« A la recherche des illusions perdues ». Exprimé par Jean-François Brisson à propos du contrôle de légalité, ce constat sévère souligne l'échec d'une certaine conception du contrôle de légalité, contrôle qui, aujourd'hui, revêt plutôt la forme d'un conseil aux collectivités et pose ainsi la question de sa mutation et de son efficacité. Le contrôle de légalité, en perpétuelle rénovation, peut-il ainsi retrouver ces « illusions perdues ? »
La loi du 2 mars 1982, relative aux droits et libertés des collectivités territoriales, marque une étape majeure car elle modifie profondément les rapports entre l'Etat et les collectivités en substituant à la tutelle un contrôle a posteriori de leurs actes. La tutelle « arme donnée au pouvoir central à l'encontre des autorités décentralisées dans l'intérêt de l'unité de l'Etat » était un contrôle a priori sur les actes des collectivités érigé en véritable pouvoir d'opportunité, le tuteur étant partout présent avec des pouvoirs de substitution, d'annulation, et d'approbation. La loi fondatrice de la décentralisation marque donc un tournant avec l'instauration d'un véritable contrôle de légalité.

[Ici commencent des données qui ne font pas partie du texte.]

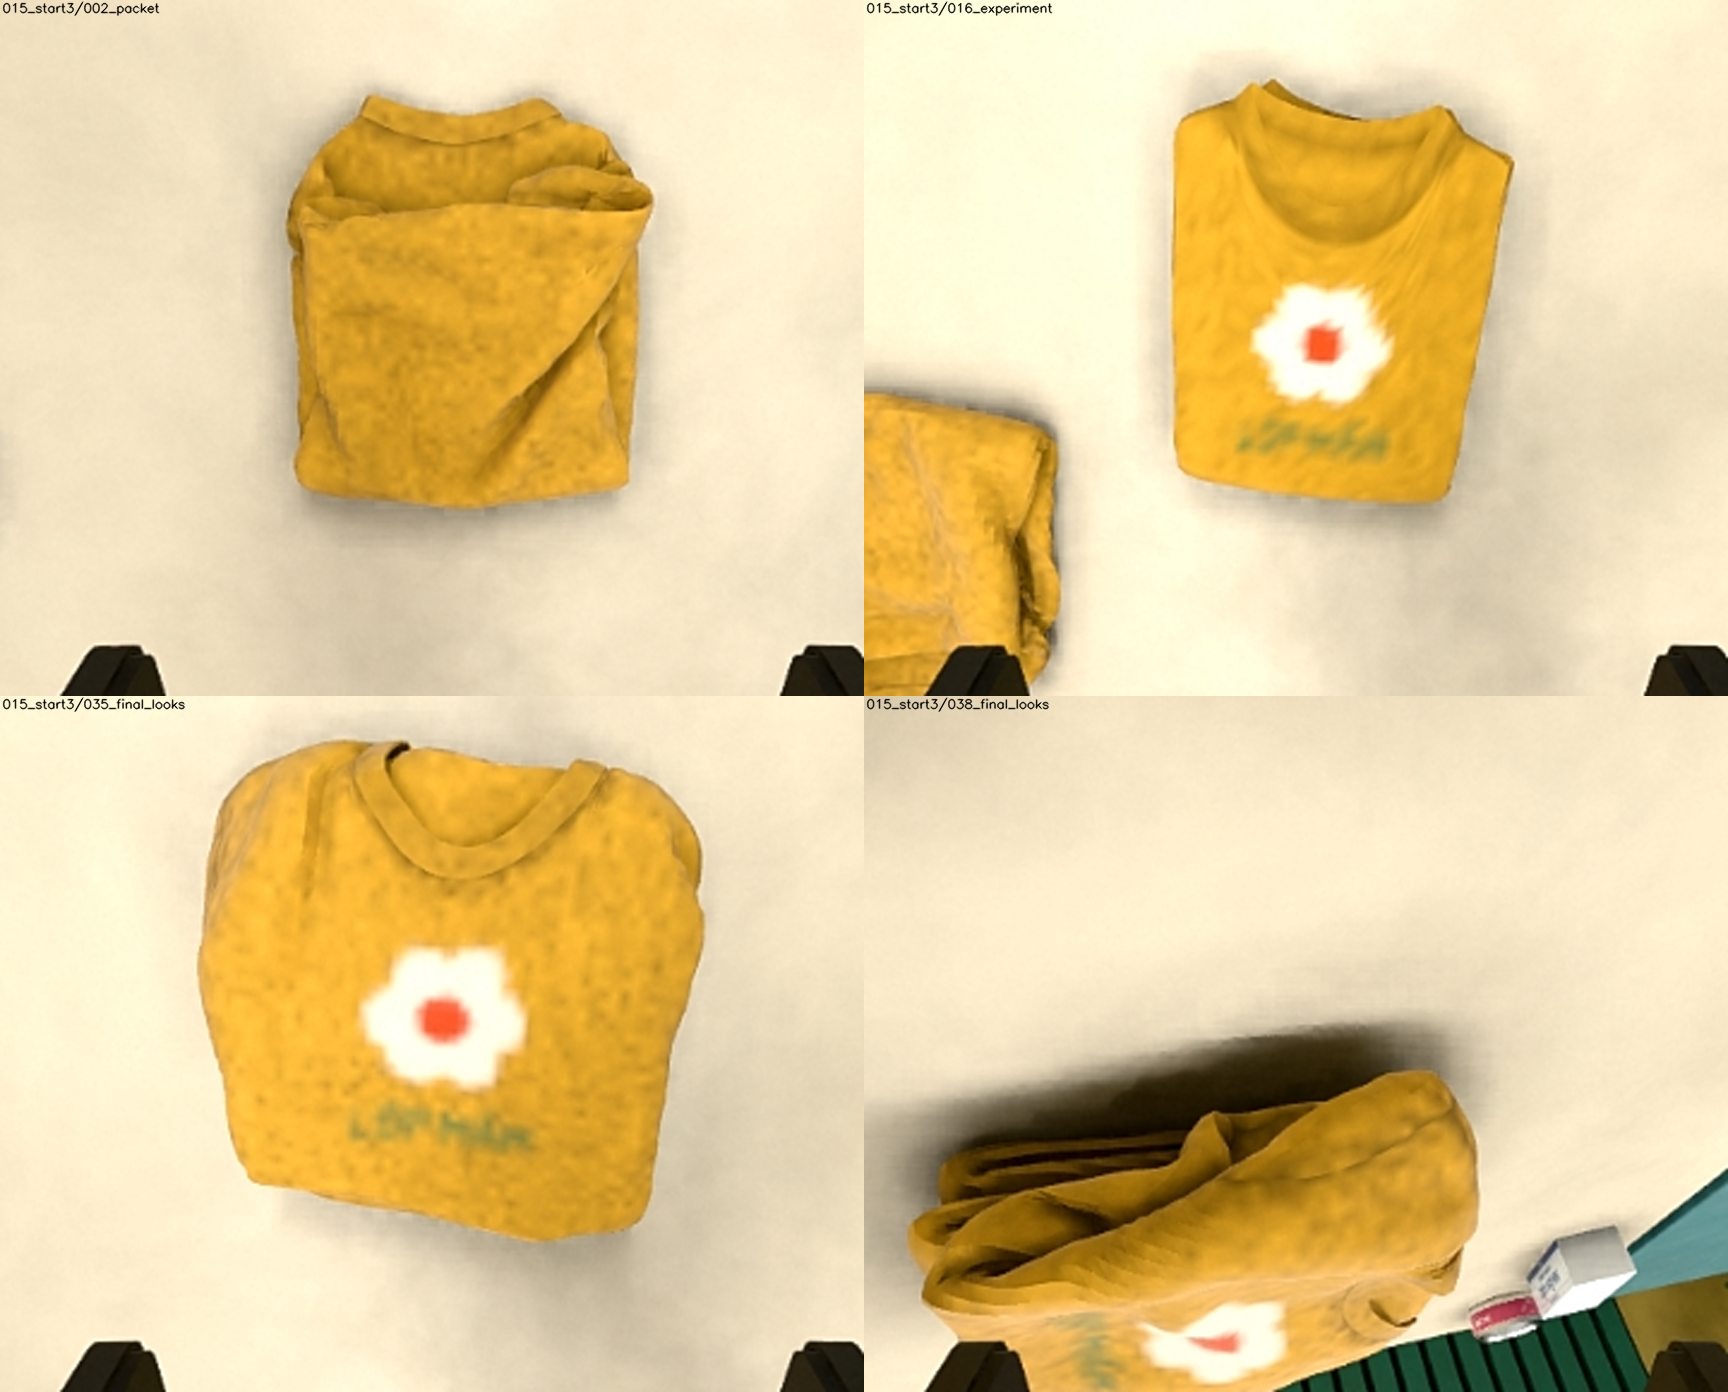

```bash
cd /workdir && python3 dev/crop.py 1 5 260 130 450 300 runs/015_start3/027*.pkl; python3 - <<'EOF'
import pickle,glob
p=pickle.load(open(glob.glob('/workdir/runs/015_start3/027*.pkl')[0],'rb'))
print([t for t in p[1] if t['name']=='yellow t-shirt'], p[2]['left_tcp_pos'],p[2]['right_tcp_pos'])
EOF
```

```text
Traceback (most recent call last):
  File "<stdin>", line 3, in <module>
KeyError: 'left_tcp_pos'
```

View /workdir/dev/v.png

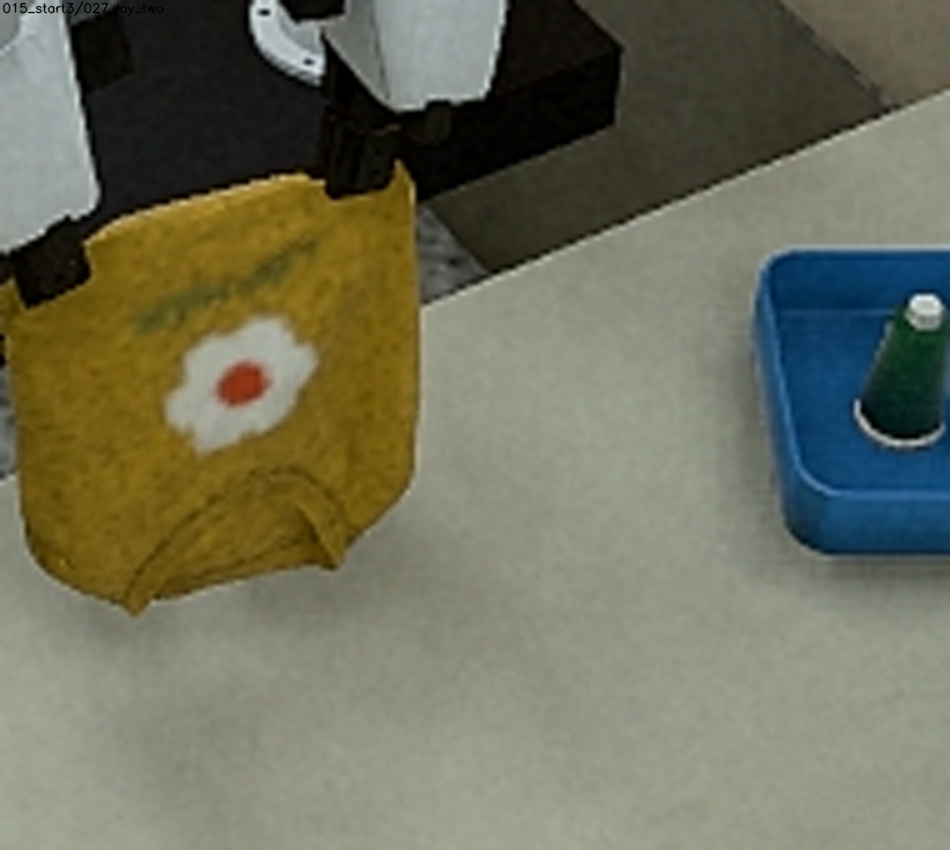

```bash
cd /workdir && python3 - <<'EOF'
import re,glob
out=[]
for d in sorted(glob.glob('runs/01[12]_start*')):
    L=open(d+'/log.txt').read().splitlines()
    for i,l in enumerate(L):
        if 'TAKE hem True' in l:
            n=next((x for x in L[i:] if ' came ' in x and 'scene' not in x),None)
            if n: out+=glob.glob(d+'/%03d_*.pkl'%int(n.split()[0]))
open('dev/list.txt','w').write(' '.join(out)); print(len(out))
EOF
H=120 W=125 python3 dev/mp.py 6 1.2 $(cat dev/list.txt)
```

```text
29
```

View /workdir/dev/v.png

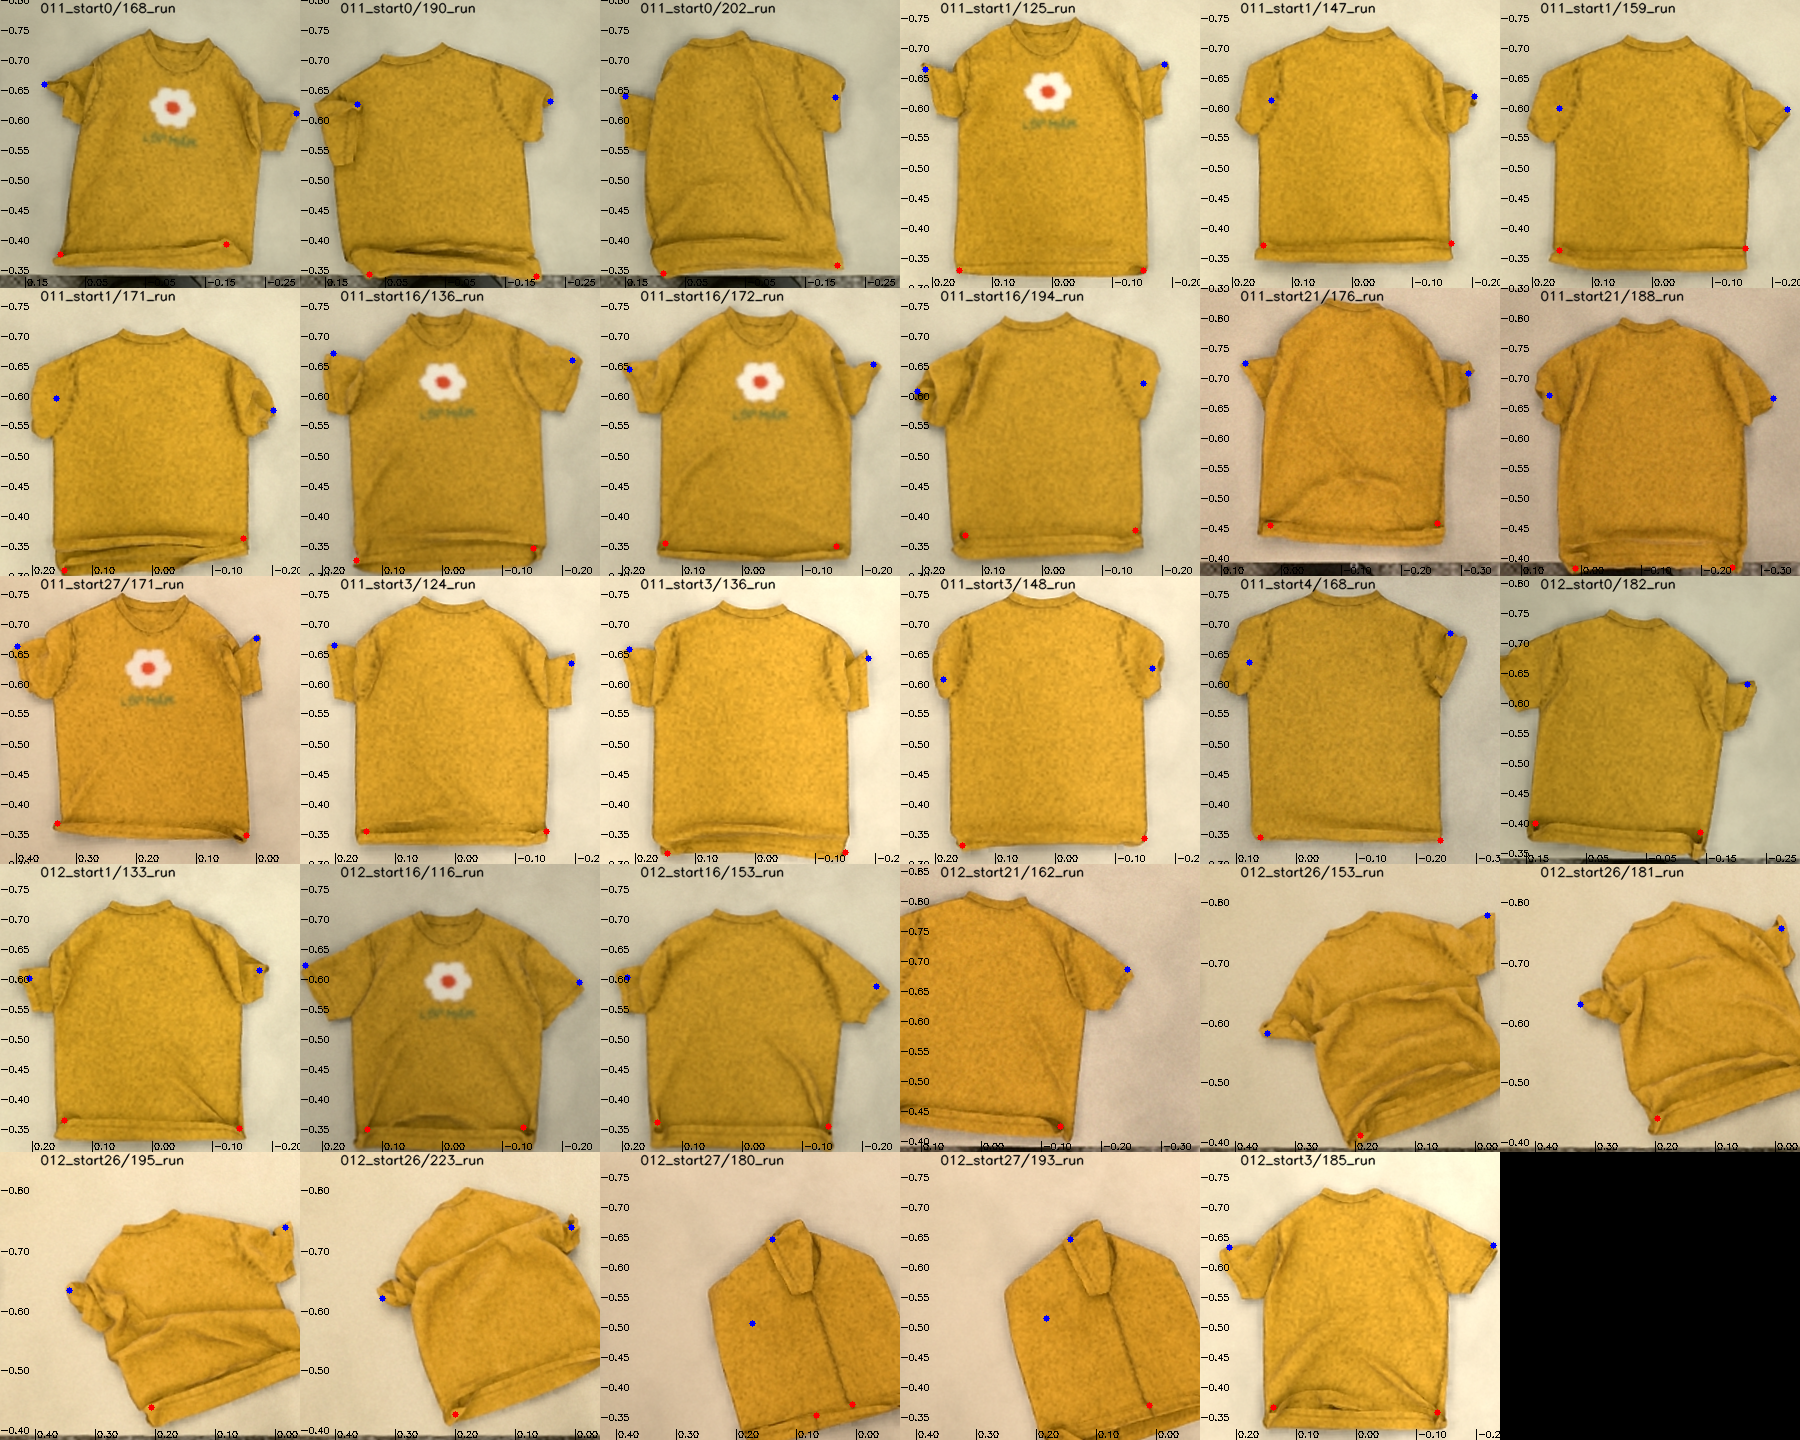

Cependant, si son organisation est décentralisée, la République n'en demeure pas moins unitaire. L'Etat reste ainsi représenté localement par le préfet, qui voit son rôle conforté : la déconcentration administrative le place en effet au cœur du dispositif étatique territorial et il se voit confier la charge du contrôle de légalité, c'est-à-dire de conformité à la loi des actes émanant des collectivités locales. Ce contrôle s'exerce à l'égard des actes administratifs comme des actes budgétaires et peut donner lieu, selon le cas, à la saisine du tribunal administratif ou de la chambre régionale des comptes.
Ainsi, dans le cadre d'un Etat unitaire décentralisé, les principes de libre administration des collectivités et de contrôle sur celles-ci sont complémentaires ainsi que le montre la lecture de l'article 72 de la Constitution : « dans les conditions prévues par la loi, ces collectivités s'administrent librement par des conseils élus (…) le représentant de l'Etat, représentant de chacun des membres du Gouvernement, a la charge des intérêts nationaux, du contrôle administratif et du respect des lois ».
Cependant, alors qu'il apparaît être un rouage essentiel de l'indivisibilité de l'Etat, il faut pourtant s'interroger sur la pertinence de la suppression du contrôle de légalité. Clairement critiqué pour son émancipation du texte de 1982 et pour son inefficacité, le contrôle de légalité ne semble cependant pas devoir disparaître au vu des nombreuses réformes entreprises pour améliorer son fonctionnement. Cependant, le débat reste alimenté par une partie de la classe politique qui voit dans la volonté perpétuelle de rénover le contrôle de légalité la preuve même de son inefficacité endémique. De plus, dans un contexte d'approfondissement de la décentralisation, l'équilibre entre les principes constitutionnels d'indivisibilité et de libre administration semble difficile à trouver. Finalement, c'est la question de la légitimité du contrôle ainsi « muté » qu'il faut poser : quel rôle assigner aujourd'hui au contrôle de légalité ?
Si le contrôle de légalité est un contrôle en mal de justifications de par ses dysfonctionnements persistants (I), il convient également de le reconsidérer, c'est-à-dire de le prendre en compte sous sa nouvelle forme (II).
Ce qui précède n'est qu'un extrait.